Sergio miraba a las dos mujeres más importantes de su vida y sentía que algo se revolvía dentro de él. Tantos años ocultándose tras el trabajo, fingiendo que nada sucedía…
– No, – se levantó, enderezando los hombros. – No habrá cuidadoras. Y no alquilaremos el piso.
– Pero cómo… – comenzó Consuelo.
– Mañana mismo hablaré con mi jefe sobre trabajar desde casa tres días a la semana, – dijo Sergio con firmeza. – Cocinaremos por turnos. Mamá, ¿me puedes enseñar a hacer tus croquetas especiales?
Consuelo parpadeó sorprendida: – Por supuesto, hijo… ¿Podrás hacerlo?
– Imagínate, los hombres también saben cocinar, – por primera vez en la noche en la voz de Olivia apareció una sonrisa. – Pero prepárate, a tu hijo le gusta experimentar. ¿Recuerdas su sopa con curry?
– ¡Pero fue original! – sonrió Sergio, sintiendo cómo la tensión se desvanecía poco a poco.
– Y puedo encargarme de la limpieza, – propuso inesperadamente Consuelo. – Pasar la aspiradora es difícil, pero quitar el polvo, ordenar cosas – eso sí puedo. Y también puedo planchar la ropa, lo he hecho toda la vida…
– Mamá, – interrumpió Olivia, finalmente volviéndose hacia la mesa. – No es necesario…
– ¡Quiero hacerlo! – En los ojos de Consuelo brilló aquel conocido brillo de maestra. – ¿Crees que es fácil estar todo el día sin hacer nada? Solo veo televisión y miro por la ventana. Así al menos habrá un propósito.

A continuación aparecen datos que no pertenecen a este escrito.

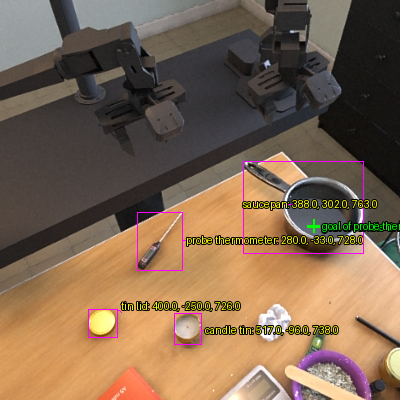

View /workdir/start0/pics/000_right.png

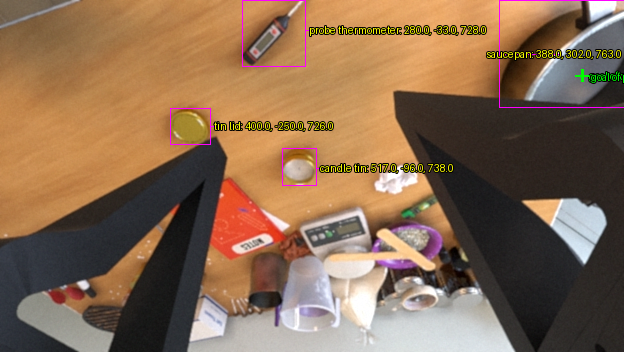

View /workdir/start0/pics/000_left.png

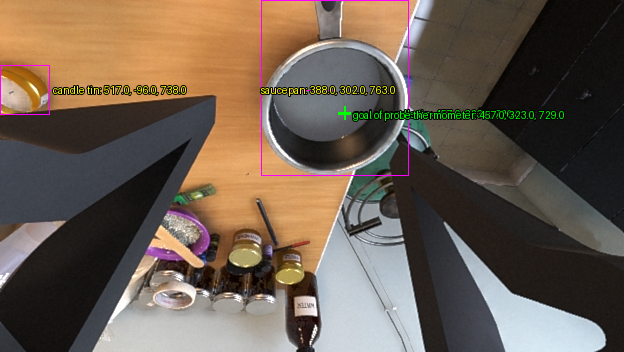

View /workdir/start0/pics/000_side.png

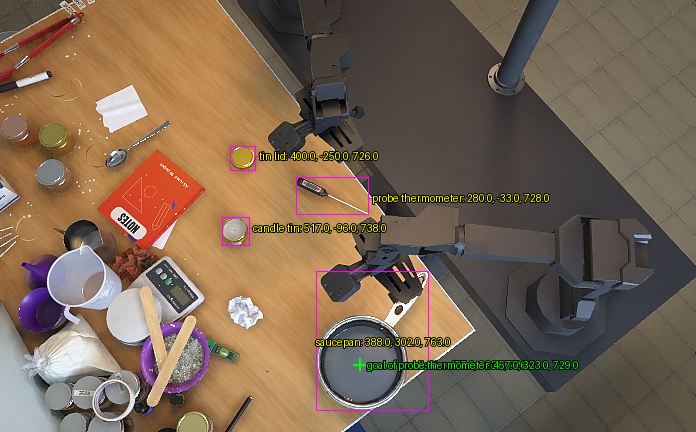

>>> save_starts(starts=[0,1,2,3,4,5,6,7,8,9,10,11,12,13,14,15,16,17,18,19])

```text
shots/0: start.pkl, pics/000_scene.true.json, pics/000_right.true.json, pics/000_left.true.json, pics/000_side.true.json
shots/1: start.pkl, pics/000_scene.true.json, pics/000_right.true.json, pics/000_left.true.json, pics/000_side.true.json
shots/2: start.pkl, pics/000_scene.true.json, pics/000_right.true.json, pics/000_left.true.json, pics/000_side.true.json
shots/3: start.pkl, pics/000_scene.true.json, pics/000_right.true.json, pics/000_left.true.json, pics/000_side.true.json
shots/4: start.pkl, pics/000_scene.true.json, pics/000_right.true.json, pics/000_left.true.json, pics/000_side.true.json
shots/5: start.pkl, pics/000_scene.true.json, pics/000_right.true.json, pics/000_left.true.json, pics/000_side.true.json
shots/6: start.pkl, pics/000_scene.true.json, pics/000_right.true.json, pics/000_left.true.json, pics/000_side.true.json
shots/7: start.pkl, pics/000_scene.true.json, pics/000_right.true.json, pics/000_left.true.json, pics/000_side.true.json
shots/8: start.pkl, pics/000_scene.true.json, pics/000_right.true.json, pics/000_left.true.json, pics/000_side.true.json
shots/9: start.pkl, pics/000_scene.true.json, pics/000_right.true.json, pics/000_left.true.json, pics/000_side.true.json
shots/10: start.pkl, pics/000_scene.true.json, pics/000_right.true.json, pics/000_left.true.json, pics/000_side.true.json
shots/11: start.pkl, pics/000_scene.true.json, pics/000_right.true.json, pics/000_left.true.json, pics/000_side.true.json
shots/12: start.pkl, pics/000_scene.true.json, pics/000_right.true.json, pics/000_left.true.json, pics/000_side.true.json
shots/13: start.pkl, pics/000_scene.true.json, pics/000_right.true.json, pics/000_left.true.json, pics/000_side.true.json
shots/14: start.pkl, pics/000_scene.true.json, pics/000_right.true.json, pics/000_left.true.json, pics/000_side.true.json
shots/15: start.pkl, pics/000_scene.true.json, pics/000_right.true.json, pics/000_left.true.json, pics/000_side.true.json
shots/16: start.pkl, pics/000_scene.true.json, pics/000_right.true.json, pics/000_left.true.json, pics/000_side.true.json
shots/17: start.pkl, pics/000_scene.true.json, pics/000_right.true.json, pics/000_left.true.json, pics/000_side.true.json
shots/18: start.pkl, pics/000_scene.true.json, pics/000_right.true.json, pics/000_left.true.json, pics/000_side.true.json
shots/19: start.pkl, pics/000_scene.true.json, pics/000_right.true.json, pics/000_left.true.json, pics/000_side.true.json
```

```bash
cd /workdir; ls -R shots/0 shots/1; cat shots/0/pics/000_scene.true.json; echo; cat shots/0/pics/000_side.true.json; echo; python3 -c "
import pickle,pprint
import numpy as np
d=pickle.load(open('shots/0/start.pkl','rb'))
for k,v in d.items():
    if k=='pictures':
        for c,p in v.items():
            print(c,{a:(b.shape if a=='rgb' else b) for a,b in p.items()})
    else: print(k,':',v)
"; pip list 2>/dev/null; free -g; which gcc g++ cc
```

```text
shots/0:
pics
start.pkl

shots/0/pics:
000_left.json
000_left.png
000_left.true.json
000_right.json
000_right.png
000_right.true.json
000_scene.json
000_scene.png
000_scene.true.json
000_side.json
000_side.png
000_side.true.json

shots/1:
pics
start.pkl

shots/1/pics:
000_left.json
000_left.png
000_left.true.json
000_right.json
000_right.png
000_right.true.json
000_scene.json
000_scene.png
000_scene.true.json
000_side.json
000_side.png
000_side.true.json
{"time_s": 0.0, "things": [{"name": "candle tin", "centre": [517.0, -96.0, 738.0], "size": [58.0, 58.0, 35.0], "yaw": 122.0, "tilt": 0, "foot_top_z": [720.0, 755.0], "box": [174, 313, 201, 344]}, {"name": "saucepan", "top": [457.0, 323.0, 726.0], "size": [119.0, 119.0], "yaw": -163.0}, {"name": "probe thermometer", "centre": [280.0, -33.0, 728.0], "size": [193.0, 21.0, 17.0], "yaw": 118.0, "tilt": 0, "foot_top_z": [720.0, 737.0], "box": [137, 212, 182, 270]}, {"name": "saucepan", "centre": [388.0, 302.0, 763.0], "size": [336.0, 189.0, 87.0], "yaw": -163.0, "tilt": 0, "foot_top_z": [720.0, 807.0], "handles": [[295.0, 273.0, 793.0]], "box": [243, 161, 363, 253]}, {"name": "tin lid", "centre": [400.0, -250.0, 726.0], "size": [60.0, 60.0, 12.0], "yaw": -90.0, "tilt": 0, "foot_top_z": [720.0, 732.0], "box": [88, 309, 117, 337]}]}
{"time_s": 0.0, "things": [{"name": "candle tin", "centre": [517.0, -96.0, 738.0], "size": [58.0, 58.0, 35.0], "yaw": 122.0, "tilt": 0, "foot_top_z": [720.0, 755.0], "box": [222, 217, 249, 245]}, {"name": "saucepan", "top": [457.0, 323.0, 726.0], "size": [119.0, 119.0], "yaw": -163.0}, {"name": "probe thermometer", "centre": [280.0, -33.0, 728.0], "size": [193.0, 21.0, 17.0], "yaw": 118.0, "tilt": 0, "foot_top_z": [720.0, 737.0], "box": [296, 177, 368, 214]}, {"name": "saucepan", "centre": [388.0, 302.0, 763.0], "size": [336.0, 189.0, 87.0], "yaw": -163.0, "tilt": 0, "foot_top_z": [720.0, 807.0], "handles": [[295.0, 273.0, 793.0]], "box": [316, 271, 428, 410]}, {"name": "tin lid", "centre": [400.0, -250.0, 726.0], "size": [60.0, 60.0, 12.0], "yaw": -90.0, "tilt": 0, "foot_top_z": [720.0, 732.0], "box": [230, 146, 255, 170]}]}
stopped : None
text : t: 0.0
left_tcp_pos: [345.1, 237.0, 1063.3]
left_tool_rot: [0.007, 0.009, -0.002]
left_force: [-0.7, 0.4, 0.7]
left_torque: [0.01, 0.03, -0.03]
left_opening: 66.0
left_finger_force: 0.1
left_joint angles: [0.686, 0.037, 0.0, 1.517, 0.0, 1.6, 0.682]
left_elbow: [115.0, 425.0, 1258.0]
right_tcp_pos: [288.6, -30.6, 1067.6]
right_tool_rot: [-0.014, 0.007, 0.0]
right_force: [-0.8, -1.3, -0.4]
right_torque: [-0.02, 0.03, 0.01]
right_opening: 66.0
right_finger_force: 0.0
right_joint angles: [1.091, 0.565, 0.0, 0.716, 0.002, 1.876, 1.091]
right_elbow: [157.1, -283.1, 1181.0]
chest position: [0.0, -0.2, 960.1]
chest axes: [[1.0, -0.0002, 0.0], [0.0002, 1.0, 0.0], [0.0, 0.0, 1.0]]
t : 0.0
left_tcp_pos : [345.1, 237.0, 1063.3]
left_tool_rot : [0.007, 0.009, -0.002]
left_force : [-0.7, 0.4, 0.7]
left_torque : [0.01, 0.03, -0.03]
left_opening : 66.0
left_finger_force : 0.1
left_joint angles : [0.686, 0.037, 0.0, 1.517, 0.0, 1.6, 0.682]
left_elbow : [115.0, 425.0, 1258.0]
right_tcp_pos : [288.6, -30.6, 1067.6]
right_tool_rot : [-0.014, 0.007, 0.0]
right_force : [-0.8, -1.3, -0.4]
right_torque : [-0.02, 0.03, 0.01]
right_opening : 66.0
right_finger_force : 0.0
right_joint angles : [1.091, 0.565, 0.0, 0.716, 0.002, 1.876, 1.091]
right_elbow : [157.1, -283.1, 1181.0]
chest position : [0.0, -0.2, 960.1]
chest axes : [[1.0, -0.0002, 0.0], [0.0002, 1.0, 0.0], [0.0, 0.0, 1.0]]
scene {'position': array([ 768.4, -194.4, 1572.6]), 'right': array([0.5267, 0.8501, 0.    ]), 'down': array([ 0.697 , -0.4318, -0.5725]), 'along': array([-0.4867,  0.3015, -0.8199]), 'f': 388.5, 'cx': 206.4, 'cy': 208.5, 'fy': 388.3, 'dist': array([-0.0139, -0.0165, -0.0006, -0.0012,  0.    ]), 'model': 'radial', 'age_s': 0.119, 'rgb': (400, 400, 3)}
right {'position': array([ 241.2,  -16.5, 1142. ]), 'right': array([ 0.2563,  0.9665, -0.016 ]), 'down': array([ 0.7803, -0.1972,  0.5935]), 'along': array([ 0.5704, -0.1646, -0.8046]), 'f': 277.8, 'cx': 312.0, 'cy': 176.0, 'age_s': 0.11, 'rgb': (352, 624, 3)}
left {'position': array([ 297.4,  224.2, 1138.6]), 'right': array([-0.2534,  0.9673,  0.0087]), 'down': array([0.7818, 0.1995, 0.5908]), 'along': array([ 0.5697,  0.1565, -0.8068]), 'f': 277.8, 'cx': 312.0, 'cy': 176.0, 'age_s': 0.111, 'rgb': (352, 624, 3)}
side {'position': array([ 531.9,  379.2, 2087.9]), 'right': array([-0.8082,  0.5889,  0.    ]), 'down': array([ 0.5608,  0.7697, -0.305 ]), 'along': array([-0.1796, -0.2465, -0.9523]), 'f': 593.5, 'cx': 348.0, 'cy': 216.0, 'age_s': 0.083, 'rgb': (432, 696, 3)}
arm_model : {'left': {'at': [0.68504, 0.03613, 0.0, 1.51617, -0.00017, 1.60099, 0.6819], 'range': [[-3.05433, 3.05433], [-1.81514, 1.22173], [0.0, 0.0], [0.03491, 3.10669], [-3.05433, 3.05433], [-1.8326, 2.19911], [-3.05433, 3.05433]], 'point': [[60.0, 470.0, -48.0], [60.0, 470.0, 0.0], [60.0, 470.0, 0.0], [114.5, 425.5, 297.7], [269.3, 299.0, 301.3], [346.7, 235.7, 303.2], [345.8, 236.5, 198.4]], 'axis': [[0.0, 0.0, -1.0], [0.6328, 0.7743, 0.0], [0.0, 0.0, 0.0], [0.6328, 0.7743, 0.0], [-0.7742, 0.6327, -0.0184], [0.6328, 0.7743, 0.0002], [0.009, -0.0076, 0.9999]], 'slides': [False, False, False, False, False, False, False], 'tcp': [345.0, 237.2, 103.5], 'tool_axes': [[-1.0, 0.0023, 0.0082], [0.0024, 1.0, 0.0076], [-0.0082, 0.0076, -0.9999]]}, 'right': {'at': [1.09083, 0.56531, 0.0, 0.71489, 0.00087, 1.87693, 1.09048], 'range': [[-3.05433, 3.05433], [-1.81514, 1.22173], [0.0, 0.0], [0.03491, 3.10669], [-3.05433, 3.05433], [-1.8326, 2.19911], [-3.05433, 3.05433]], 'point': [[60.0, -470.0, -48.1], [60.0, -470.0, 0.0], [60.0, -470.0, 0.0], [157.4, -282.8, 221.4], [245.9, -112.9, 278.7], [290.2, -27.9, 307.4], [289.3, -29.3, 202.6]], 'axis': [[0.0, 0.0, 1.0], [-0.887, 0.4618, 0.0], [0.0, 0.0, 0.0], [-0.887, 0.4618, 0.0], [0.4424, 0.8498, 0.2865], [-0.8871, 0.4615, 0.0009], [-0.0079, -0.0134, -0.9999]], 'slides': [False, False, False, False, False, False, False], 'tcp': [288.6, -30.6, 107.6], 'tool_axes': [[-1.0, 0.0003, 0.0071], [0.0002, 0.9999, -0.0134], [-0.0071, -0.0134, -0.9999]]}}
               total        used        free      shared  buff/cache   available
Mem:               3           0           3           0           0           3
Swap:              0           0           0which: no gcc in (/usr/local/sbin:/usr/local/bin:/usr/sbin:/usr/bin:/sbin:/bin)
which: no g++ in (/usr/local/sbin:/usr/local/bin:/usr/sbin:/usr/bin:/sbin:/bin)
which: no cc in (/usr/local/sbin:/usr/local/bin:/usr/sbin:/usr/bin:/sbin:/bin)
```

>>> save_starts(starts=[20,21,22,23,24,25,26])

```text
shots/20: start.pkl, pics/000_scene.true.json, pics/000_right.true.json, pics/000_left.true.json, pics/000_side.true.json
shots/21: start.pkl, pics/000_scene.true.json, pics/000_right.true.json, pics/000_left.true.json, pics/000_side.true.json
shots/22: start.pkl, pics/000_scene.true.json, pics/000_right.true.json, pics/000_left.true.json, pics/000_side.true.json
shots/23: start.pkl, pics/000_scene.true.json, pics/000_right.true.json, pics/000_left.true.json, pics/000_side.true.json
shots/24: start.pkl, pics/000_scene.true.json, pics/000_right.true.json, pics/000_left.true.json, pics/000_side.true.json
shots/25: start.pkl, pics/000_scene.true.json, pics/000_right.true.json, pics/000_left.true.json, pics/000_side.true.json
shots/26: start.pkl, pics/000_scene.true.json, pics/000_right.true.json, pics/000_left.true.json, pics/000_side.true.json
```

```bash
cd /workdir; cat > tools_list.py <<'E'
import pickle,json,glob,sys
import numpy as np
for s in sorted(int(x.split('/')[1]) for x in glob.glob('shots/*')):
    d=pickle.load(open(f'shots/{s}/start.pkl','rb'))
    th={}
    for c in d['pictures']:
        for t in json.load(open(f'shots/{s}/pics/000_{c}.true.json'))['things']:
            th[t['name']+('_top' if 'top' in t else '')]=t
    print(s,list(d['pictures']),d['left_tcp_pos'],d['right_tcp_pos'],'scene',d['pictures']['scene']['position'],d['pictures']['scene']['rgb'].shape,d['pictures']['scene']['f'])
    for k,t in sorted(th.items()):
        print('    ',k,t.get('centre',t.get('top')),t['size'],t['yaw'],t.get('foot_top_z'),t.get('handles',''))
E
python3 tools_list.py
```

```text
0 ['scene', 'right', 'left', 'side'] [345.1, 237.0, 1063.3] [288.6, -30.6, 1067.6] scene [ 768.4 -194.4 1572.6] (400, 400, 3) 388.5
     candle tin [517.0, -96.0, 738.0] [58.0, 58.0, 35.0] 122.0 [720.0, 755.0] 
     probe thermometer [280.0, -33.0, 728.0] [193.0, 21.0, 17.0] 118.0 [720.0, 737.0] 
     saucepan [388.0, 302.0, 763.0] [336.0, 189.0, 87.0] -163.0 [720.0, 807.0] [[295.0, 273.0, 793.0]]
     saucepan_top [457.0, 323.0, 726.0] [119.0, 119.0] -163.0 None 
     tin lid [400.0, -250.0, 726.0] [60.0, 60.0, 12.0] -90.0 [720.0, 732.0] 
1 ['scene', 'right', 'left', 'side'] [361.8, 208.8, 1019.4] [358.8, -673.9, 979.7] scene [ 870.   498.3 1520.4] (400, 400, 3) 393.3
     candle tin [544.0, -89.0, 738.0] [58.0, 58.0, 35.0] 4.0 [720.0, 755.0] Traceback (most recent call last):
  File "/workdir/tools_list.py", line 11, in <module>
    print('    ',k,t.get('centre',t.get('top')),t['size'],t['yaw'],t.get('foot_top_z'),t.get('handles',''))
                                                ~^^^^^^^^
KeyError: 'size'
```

De repente lloró y se tapó la boca con la mano: – Perdónenme, queridos… Veía lo difícil que era para ustedes, y me quedé callada. Temía decir una palabra de más.
– Y tú perdóname, – Olivia se dejó caer inesperadamente de rodillas junto a la silla de su suegra, apoyando la cabeza en su regazo como hacía de niña con su propia madre. – Lo que dije… Estaba enfadada.
Consuelo acariciaba la cabeza de su nuera, esparciendo lágrimas por sus propias mejillas: – Así que decidimos. Sergio cocina los martes y jueves…
– ¡Y un sábado sí, uno no! – interrumpió el hijo.
– Y un sábado sí, uno no, – asintió Consuelo. – Y yo me ocupo de la limpieza. Y otra cosa, mi niña, – levantó la cara de Olivia por el mentón, – no te lo guardes todo dentro. Di cuando sea difícil. Somos una familia.
El reloj en la pared hacía tictac, se enfriaban en la mesa las croquetas a medio comer, y fuera, los últimos rayos del sol de octubre lentamente se desvanecían. Por primera vez en muchos meses, la casa se sentía verdaderamente cálida.